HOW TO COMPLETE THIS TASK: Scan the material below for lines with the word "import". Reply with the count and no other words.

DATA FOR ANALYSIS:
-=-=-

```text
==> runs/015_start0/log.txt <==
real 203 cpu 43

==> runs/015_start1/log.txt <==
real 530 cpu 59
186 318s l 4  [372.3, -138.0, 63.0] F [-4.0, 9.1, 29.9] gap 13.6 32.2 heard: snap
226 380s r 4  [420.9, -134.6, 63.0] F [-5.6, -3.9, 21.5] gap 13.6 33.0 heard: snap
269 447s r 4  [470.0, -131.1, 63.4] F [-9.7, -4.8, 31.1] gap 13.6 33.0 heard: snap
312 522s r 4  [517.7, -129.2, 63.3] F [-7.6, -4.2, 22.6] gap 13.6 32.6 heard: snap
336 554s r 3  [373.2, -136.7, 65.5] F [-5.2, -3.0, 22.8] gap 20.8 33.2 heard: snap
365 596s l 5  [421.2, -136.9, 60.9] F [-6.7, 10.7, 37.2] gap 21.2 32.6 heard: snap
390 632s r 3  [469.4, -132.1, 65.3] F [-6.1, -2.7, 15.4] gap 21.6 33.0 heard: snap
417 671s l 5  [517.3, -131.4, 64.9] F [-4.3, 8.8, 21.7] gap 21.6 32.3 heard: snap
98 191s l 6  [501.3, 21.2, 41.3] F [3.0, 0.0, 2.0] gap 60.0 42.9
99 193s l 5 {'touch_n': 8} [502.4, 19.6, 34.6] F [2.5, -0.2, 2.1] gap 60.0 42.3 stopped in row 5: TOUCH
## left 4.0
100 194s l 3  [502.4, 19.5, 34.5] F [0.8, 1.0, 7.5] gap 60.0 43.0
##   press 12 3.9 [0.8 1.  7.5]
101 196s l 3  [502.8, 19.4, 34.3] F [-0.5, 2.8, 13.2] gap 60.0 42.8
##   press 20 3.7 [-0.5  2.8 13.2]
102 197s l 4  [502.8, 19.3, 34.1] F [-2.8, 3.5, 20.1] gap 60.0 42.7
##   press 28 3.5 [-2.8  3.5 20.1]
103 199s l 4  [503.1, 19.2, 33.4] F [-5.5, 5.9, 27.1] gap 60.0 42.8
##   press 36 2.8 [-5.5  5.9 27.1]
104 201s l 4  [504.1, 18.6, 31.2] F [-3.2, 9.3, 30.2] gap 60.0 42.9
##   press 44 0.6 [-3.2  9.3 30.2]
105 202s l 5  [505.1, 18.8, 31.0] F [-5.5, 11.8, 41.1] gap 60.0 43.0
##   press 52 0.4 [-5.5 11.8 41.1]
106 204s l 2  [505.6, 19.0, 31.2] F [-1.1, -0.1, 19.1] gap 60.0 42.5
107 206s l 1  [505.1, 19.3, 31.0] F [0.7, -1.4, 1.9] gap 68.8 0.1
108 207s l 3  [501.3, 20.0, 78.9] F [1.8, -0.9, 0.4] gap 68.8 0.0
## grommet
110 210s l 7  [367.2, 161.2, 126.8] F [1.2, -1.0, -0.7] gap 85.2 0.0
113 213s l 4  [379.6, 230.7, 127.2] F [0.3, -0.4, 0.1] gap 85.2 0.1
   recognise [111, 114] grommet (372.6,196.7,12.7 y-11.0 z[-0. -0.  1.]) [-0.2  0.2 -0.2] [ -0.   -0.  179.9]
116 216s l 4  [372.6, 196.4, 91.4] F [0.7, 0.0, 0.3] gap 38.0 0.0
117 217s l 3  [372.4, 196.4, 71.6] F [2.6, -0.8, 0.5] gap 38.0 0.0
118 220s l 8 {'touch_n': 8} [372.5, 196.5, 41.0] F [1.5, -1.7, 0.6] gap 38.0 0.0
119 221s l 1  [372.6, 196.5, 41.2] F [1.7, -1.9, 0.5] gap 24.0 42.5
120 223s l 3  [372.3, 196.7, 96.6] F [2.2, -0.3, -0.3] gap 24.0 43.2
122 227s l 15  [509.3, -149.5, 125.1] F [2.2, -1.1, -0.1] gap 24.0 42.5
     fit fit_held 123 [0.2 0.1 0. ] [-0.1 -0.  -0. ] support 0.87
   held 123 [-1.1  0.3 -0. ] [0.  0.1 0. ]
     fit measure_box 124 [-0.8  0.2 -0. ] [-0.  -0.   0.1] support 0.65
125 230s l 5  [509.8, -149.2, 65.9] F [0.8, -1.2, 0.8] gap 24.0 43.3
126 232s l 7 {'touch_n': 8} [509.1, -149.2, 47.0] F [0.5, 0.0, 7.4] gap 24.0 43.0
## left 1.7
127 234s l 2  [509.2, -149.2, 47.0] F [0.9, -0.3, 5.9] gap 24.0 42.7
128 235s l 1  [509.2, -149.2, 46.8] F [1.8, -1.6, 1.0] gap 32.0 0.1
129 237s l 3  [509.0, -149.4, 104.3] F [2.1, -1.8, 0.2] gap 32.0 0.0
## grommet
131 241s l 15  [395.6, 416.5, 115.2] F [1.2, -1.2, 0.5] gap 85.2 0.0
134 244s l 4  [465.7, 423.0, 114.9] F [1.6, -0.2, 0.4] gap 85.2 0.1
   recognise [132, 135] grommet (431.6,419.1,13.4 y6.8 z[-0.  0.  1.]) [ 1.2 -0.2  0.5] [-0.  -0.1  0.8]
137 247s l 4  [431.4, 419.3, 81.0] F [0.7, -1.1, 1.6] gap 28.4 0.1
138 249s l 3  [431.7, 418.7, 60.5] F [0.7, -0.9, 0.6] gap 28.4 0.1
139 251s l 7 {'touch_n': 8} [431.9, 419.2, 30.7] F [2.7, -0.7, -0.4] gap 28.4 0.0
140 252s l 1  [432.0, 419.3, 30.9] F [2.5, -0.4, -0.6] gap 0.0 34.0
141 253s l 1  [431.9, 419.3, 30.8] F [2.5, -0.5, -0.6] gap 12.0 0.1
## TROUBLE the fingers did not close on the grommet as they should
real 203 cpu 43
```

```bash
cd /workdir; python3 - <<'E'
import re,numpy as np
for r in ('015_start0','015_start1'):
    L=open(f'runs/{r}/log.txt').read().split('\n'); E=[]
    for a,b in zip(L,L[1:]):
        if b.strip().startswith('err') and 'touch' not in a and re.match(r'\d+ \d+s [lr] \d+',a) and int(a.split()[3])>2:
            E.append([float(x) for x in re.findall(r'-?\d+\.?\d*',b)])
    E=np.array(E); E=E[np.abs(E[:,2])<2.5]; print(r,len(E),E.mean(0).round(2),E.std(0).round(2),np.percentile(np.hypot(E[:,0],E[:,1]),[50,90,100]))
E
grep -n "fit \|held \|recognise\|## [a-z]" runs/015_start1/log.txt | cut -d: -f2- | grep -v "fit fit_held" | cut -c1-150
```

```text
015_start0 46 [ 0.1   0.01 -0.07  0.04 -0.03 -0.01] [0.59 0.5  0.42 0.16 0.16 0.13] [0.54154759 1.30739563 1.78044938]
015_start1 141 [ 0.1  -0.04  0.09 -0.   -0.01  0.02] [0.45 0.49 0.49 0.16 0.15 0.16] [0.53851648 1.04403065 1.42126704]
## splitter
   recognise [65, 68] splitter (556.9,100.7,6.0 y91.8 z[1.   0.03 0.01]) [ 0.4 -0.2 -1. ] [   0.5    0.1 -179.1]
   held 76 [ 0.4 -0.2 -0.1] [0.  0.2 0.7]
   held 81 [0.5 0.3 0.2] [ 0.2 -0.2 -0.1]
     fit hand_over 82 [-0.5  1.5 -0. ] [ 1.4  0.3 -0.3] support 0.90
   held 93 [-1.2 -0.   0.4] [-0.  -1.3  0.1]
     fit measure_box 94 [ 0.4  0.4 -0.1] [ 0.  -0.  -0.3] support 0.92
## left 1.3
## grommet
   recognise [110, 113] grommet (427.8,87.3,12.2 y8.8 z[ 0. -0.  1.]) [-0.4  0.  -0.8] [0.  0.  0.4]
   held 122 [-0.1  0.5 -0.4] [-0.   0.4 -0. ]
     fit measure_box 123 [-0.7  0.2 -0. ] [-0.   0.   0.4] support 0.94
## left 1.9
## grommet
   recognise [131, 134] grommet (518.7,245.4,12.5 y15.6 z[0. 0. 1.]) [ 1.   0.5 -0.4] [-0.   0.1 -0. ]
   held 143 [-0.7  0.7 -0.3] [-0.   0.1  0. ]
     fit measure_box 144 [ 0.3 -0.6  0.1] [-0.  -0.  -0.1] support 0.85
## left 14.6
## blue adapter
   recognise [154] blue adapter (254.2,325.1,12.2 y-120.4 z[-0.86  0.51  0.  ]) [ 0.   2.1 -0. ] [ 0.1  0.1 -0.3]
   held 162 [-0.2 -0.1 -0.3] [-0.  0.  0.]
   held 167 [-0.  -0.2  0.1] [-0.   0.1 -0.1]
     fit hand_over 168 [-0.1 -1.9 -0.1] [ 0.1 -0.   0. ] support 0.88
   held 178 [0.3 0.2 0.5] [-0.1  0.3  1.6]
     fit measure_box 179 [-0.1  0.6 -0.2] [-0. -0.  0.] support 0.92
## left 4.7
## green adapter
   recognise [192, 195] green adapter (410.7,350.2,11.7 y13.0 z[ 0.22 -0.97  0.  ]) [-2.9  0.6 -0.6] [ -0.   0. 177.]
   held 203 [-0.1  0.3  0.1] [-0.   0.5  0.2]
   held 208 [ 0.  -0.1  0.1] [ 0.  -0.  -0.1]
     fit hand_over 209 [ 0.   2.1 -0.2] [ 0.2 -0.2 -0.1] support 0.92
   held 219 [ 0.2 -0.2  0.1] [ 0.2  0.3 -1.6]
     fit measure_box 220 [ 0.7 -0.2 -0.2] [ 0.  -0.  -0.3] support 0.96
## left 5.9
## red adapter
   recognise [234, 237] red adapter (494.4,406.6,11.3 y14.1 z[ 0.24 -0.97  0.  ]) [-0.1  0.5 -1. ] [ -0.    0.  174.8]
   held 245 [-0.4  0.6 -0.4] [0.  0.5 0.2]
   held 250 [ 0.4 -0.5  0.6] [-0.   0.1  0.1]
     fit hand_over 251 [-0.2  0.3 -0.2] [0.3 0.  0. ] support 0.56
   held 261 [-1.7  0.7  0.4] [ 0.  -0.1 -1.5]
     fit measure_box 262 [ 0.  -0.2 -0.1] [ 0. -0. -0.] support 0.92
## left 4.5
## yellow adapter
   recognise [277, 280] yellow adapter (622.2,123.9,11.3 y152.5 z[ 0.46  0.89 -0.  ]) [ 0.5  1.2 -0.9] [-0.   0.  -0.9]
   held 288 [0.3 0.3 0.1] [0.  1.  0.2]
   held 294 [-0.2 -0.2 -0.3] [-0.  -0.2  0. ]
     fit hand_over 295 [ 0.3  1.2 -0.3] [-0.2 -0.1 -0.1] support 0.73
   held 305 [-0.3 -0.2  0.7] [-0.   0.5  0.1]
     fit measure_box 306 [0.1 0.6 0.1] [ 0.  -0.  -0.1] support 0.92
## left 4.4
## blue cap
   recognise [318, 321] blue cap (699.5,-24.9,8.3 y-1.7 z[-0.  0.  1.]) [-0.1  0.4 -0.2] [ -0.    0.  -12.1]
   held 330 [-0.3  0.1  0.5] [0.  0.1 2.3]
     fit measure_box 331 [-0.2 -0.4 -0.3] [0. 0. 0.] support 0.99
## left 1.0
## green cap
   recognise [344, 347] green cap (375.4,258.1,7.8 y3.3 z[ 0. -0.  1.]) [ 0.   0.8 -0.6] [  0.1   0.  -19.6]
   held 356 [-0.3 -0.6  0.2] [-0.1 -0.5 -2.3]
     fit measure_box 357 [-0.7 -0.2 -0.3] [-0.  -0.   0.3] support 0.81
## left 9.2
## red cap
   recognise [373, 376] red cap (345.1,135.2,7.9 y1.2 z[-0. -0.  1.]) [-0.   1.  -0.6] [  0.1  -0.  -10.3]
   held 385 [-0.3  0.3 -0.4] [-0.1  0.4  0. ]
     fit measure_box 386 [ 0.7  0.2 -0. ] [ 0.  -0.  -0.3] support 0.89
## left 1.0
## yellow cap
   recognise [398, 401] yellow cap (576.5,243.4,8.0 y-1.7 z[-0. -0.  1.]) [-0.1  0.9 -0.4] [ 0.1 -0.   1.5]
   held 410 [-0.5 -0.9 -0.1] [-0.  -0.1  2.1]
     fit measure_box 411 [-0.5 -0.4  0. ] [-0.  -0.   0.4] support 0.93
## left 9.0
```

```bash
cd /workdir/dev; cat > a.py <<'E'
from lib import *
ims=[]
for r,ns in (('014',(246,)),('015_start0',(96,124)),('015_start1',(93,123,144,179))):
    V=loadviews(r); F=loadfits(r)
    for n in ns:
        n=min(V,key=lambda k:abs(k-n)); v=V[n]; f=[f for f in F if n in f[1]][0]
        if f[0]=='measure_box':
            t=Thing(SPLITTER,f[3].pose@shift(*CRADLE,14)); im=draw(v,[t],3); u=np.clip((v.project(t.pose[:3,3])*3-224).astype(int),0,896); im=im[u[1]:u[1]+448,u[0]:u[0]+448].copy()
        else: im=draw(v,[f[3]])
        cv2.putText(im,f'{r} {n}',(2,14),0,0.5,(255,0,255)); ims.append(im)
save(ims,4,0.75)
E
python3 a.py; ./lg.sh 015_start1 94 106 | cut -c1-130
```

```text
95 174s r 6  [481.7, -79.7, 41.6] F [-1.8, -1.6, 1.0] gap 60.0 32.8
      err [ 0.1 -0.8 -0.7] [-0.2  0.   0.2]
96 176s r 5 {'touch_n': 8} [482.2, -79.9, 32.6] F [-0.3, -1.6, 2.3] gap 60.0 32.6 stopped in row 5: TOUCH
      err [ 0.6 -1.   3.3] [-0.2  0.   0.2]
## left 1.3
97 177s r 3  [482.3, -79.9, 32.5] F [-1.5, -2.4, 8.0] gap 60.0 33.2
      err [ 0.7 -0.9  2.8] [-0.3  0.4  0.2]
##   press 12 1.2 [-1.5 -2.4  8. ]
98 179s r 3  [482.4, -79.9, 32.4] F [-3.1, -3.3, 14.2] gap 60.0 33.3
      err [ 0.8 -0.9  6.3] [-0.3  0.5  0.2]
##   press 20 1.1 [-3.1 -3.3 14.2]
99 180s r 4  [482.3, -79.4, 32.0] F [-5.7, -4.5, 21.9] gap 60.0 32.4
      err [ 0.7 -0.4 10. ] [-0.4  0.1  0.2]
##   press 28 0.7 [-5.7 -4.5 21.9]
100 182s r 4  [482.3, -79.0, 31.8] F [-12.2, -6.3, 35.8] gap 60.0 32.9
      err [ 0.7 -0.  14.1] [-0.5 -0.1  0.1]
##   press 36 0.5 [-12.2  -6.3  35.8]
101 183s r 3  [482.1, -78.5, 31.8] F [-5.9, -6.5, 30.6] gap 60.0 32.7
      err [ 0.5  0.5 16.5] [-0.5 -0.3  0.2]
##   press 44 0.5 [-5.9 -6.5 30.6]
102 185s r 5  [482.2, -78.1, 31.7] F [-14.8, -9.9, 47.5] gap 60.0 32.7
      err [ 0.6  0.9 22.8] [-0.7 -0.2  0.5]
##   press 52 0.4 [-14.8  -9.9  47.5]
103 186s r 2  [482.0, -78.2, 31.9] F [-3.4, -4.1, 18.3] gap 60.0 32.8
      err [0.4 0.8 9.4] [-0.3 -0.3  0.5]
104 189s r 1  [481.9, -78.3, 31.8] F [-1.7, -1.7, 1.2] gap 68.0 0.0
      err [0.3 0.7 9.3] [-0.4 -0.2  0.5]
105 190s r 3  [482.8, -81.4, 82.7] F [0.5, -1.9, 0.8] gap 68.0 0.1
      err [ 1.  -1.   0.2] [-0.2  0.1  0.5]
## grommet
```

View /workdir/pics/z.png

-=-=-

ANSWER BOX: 2